One of the first QSPECT protocols validated in humans was reported by Willowson et al. [78], who quantified the concentration of Tc-99m in the cardiac cavity in patients studied by radionuclide ventriculography. Other work by our research group proposed a QSPECT protocol for quantifying the tissue concentration of Tc-99m [79]. Our methodology, as well as that of Willowson et al., involves the use of co-registered data from X-ray CT to correct for attenuation and a window subtraction approach (dual-energy window) to correct for scattered counts. In each of these two studies, a gold standard was provided via an independent measurement of a patient’s blood or urine in an activimeter.

Building on the methodological setup developed by Zeintl et al. [79], we measured the activity concentration of Tc-99m-diphosphono-propanedicarboxylic acid in healthy spongious bone tissue, without focal SPECT and CT abnormalities, in 50 women referred for bone scintigraphy [80]. The concentration was found to be 48.15 ± 13.66 kBq/ml, translating into an average standardized uptake value (SUV) of 5.91 ± 1.54. These values are in the same range as those reported for F-18-NaF imaged with PET [81]. Furthermore, in this group of subjects, SUV determined in the vertebral bodies correlated significantly with the CT density of these bodies measured in HU (r = 0.678; p < 0.0001).

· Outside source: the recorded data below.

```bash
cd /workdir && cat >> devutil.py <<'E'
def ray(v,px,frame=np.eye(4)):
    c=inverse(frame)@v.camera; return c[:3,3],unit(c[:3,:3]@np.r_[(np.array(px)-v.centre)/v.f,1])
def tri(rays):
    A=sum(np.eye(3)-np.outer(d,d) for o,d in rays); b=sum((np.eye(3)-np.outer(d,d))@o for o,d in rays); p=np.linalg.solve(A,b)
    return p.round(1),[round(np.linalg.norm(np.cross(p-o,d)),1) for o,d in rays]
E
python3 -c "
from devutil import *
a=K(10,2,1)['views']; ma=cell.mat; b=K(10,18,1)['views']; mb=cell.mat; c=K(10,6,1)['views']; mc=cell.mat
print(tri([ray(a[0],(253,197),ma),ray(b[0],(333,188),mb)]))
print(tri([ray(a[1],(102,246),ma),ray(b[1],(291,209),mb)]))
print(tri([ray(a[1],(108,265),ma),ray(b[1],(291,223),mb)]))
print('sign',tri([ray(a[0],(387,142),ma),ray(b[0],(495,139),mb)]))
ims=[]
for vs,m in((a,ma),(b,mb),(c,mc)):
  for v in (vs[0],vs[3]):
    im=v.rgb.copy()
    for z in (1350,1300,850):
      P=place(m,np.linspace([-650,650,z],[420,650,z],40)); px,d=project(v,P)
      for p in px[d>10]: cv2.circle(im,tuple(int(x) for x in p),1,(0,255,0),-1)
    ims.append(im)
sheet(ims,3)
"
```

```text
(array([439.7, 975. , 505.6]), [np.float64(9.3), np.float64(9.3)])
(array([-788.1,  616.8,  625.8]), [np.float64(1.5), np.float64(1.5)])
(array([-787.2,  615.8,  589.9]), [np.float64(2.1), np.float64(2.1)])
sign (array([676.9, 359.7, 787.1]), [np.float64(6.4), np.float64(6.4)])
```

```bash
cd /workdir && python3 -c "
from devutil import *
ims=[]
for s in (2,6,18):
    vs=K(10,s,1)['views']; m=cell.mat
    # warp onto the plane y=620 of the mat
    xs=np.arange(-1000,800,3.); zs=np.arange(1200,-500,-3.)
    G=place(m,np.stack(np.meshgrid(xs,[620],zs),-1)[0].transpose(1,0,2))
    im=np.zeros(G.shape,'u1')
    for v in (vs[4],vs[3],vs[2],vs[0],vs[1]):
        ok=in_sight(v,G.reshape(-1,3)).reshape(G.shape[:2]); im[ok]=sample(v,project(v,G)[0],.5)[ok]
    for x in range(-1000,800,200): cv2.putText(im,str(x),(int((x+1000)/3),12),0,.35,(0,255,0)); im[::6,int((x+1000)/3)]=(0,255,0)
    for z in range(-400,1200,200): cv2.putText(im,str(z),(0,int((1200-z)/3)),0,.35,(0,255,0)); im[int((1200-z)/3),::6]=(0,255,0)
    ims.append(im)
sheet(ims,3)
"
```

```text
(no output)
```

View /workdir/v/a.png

QSPECT of the bone might be of interest for modeling bone metabolism in osteoporosis and also for longitudinal monitoring of treatment response, e.g., in bone metastases. The integration of QSPECT into commercially available SPECT/CT systems will surely encourage research into its clinical value over the coming years.

The addition of the CT component to stand-alone SPECT systems aids both image reconstruction and lesion localization. Today, SPECT images are typically reconstructed using iterative techniques which benefit from additional CT information via attenuation correction. Further integration of CT information has been achieved in a novel reconstruction algorithm from Siemens Molecular Imaging [82]. This method—known as xSPECT Bone—uses the higher resolution CT data to enhance reconstructed nuclear resolution at tissue boundaries. xSPECT Bone produces images of tracer distribution with considerably higher quality than conventional iterative reconstruction techniques do (Fig. 4). Preliminary evidence shows that the improvement in SPECT image quality translates into higher confidence of diagnosis when staging malignant disease. The potential to more precisely localize increases in tracer uptake within complex structures such as joints leads to the assumption that orthopedic imaging, too, will benefit greatly from this option.

Fig. 4
figure 4

Sagittal SPECT images of the spine in a patient with a compression fracture of lumbar body 1. The multimodally reconstructed dataset (right) provides superior delineation of the osseous structures compared to the dataset reconstructed using a conventional ordered subsets maximum-likelihood algorithm (color figure online)

Conclusions

Skeletal scintigraphy is one of the most frequent in vivo procedures in the field of nuclear medicine. Visualizing bone metabolism, it exhibits a fairly high sensitivity to detect skeletal lesions, but has limitations in terms of specificity and spatial resolution, even when SPECT is used. Combining SPECT with X-ray CT helps overcome these limitations. This has, in particular, been shown when diagnosing bone involvement in malignant tumors. Emerging evidence indicates the benefit of hybrid imaging for bone scintigraphy during the workup of painful conditions affecting the back and the extremities. Methodological advances holding considerable promise for further improving its value are the quantitation of skeletal tracer uptake in absolute units, as well as multimodal image reconstruction techniques that have recently become available for use in clinical routine.